Children of foreign workers
Children of foreign workersFlash 90

Several Jews, some of them Israelis, were among the winners at the 2011 Academy Awards ceremony in America. Israeli-American actress Natalie Portman, 29, won the Best Actress award for her performance in the movie Black Swan.

Portman also has declared a Zionistic endorsement of Hadassah Hospital, where she was born.



The movie The King's Speech won several prizes. Among the recipients were Emile Sherman, one of the producers, and writer David Seidler. Both Sherman and Seidler are Jewish.

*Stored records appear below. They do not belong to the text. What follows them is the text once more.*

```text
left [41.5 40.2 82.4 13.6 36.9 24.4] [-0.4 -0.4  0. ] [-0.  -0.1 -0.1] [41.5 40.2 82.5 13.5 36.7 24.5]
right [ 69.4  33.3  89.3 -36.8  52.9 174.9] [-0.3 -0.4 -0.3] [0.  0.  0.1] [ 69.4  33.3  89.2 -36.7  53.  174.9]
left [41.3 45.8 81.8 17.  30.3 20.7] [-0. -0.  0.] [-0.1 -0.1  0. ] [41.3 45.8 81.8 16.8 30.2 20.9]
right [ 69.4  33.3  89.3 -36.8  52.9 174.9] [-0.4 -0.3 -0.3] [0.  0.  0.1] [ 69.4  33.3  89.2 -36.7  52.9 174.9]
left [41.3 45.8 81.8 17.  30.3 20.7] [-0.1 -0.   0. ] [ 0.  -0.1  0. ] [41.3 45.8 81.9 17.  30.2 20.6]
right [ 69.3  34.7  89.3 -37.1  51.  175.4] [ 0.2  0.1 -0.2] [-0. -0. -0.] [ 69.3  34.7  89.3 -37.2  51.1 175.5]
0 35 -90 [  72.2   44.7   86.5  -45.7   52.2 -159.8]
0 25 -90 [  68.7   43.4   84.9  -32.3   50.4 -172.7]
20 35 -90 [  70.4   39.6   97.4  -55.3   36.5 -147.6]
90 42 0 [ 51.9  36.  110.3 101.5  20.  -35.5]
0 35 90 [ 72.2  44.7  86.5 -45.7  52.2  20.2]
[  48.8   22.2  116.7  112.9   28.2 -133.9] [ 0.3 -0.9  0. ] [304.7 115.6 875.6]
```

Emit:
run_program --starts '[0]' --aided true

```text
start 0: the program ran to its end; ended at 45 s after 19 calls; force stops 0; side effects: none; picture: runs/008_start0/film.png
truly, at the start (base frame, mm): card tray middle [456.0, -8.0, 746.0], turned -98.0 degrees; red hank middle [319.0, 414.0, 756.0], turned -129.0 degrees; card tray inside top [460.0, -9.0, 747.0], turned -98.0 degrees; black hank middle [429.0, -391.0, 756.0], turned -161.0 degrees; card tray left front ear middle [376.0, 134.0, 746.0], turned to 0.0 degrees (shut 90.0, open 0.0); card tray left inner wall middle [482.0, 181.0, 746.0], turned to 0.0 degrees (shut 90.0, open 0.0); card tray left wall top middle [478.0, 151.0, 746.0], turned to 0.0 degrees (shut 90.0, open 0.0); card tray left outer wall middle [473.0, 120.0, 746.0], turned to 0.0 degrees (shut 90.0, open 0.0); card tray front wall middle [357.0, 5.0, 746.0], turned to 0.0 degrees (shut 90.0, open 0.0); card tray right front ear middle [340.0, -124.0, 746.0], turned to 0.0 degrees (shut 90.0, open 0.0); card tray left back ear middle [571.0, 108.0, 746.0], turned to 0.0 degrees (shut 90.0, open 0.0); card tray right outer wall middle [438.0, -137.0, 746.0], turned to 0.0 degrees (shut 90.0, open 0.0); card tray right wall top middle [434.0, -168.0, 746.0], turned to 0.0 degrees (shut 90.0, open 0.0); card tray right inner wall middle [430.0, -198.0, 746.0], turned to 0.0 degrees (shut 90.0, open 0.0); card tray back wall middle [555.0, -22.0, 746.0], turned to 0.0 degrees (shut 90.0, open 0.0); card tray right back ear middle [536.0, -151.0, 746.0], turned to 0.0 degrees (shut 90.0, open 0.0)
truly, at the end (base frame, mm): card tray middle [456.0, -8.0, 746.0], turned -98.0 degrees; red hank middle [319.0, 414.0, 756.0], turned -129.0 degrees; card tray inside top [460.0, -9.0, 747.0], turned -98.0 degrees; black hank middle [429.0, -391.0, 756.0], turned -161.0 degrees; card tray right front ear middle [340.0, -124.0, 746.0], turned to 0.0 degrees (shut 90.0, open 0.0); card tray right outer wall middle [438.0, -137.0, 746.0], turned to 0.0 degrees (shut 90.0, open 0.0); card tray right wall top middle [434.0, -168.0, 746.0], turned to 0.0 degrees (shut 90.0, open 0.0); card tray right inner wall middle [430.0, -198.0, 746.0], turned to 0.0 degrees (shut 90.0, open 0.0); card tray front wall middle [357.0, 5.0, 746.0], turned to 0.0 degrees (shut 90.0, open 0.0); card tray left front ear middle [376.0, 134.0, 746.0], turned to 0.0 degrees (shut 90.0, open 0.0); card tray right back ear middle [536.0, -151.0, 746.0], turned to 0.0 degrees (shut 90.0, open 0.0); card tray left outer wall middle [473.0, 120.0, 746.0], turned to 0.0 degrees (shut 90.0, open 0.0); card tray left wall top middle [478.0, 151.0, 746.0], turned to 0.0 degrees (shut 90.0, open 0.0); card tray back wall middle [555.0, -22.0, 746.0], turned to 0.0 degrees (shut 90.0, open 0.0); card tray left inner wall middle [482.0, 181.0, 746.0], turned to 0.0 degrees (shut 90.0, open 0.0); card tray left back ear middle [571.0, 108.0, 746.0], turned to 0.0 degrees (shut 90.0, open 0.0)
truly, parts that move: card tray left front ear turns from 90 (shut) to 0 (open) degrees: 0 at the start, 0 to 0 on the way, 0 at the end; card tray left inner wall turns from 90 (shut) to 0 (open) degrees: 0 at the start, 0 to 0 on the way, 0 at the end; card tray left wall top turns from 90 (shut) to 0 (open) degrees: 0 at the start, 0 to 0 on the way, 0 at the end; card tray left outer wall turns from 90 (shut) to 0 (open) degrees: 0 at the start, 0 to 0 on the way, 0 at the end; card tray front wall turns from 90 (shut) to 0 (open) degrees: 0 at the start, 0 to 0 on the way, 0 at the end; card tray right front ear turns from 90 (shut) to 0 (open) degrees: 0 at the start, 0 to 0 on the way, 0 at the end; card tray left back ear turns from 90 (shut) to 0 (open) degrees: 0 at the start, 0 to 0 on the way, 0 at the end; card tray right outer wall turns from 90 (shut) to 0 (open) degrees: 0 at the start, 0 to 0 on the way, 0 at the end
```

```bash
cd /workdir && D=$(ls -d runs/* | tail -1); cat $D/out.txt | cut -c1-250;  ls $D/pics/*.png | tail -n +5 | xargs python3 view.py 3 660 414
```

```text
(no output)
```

Director and writer Susanne Bier won for her foreign-language film “In a Better World.” Bier is Jewish, and studied at the Betzalel Academy and Hebrew University in Jerusalem.

A documentary on a school in Tel Aviv, titled Strangers No More, also won a prize. The film focused on the Bialik-Rogozin School, where many students are the children of illegal foreign entrants to Israel.

Filmmakers Kirk Simon and Karen Goodman focused on children who fled “poverty, political adversity, and even genocide,” and noted their fears of deportation. In fact, almost all  foreign children born to illegal immigrants in Israel are born to parents who entered the country seeking work, and not fleeing genocide.

The government has granted several thousand migrants who were found to be fleeing genocide in Sudan permission to remain in the country. In addition, two out of three children of illegal entrants will be allowed to stay, while only those who arrived in Israel after the age of 13 or have lived in the country for less than five years will be told to leave.

However, media outlets continue to focus on the children facing deportation, in what Interior Minister Eli Yishai has condemned as “cynical use of these children for the purpose of their own ratings.” Filmmaker Kirk Simon has admitted that his goal in shooting the film was, in part, to affect Israeli policy, and has said that he hopes the award “will help bring needed attention to the issue of helping to keep the children of immigrant workers in Israel... These children should be able to stay and be educated at the Bialik-Rogozin School.”

Sources close to Yishai said Tuesday that the students who face deportation along with their parents – an estimated 25 percent of the Bialik-Rogozin student body – will be required to leave, as the United States and other countries do to illegal immigrants,  despite the movie.